Julio Frenk said the school has ‘a real problem with antisemitism’ but won’t compromise academic freedom

(Luke Johnson / Los Angeles Times via Getty Images

UCLA Chancellor Julio Frenk speaks during his inauguration ceremony at Royce Hall on Thursday, June 5, 2025 in Los Angeles, CA.

As UCLA works to restore $500 million in federal grant funding cut by the Trump administration earlier this year, the university’s chancellor, Julio Frenk, said on Thursday that there are three principles the campus must “safeguard” amid its negotiations with the government. 

“We need to assure that there’s no government interference in who we hire, who we admit and what we teach or do research on,” Frenk told radio talk show host Larry Mantle. The two spoke during a virtual event on Thursday hosted by Jews United for Democracy and Justice, a group formed in response to President Donald Trump’s executive orders during his first term that prohibited travel and refugee resettlement from select, predominately Muslim, countries. 

“That’s the core of academic freedom,” Frenk, who began his tenure as chancellor in January, said of the series of principles.

Earlier this month, the Trump administration sent a 28-page settlement proposal to UCLA, The Los Angeles Times reported. In addition to accusations that the university failed to address antisemitism on campus, the government said it was cutting funding over the school’s use of race in admissions and the school’s recognition of transgender identities. Frenk said that he is not directly participating in the negotiations. 

Frenk, a Jewish physician whose grandparents settled in Mexico after fleeing Nazi Germany in the 1930s, admitted that UCLA has “a real problem with antisemitism” and said the university needs “to tackle it.” 

But he criticized the Trump administration’s approach of “cutting funding for life-saving and life-transforming research,” saying it “doesn’t address the problem of antisemitism.”

Asked how he would handle an incident similar to last year’s demonstration in which pro-Palestinian protesters blocked campus access for some Jewish students, leading to a lawsuit and a $6 million settlement in July, Frenk responded that “if anything happens like that, we will act immediately, because we now have very clear rules” around demonstrations.
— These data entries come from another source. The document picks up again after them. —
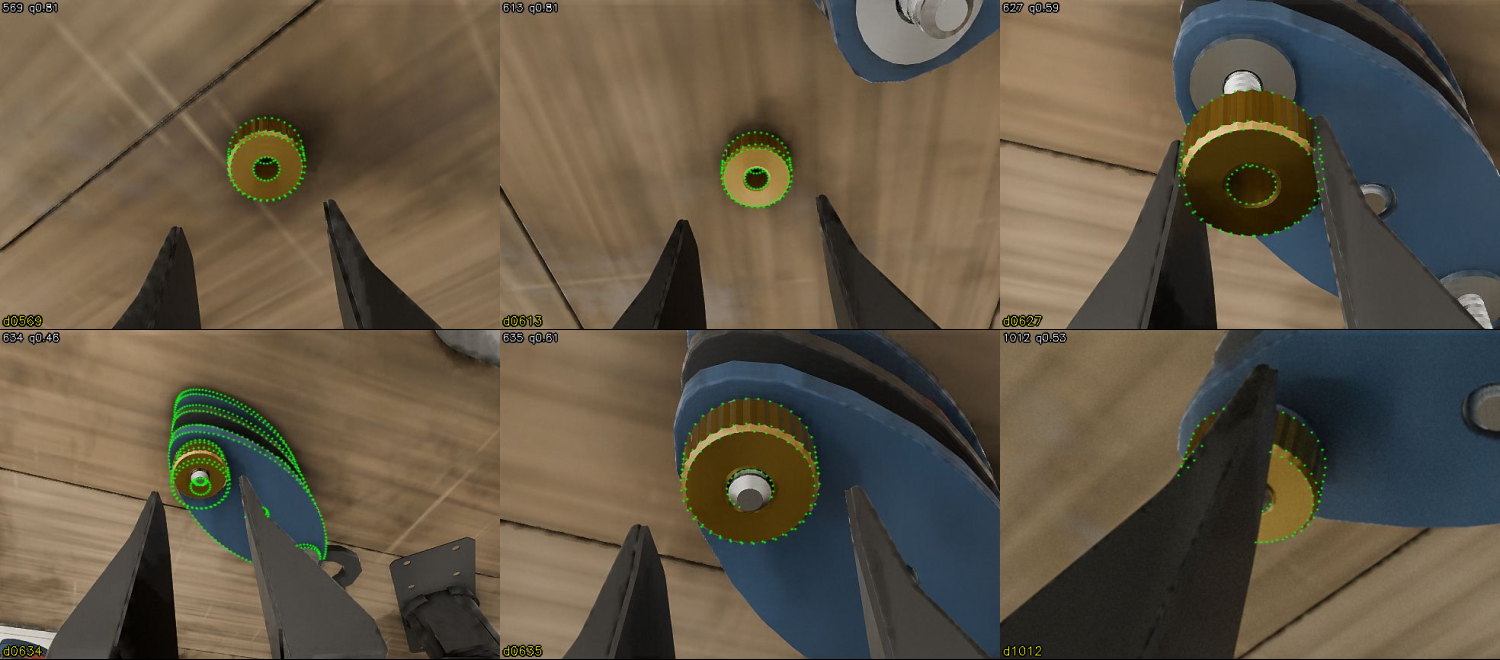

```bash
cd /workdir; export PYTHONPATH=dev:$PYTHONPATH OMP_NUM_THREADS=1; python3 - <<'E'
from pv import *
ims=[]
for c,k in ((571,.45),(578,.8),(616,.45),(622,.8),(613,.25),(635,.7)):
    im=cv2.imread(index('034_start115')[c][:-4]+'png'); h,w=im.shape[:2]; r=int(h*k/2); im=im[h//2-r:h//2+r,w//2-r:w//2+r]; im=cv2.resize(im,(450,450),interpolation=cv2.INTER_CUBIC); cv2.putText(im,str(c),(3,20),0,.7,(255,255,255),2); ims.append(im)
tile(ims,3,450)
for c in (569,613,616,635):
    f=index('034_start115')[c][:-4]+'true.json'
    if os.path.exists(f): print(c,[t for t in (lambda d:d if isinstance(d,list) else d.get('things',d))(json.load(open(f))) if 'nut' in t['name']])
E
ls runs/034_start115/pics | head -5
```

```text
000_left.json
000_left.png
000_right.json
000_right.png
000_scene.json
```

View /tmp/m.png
The university released a new set of time, place and manner policies earlier this month.  

Questioned whether UCLA would adopt the International Holocaust Remembrance Alliance’s working definition of antisemitism — as Harvard and Columbia have recently done while similarly under antisemitism investigations — Frenk declined to endorse or oppose the idea, which is supported by many pro-Israel students and faculty.   

Soon after stepping into his new role at UCLA, Frenk suspended the undergraduate and graduate chapters of Students for Justice in Palestine after their members vandalized the home of UC Regent Jay Sures. In March, he announced an initiative to implement the recommendations of a task force that examined antisemitism and anti-Israel activity on campus. On Thursday, Frenk said that as part of the initiative, the university was “about to announce the recruitment of a Title VI officer” to enforce federal civil rights statutes and implement training for students and staff. 

Frenk said that combating campus antisemitism will make all students on campus safer. “A reason to fight antisemitism is to also protect our non-Jewish, including our Muslim students. We cannot accept bigotry, discrimination, hatred against one group. History shows us that if one group is attacked, and we allow that to go on, everyone is unsafe. So, this applies to all of our students.”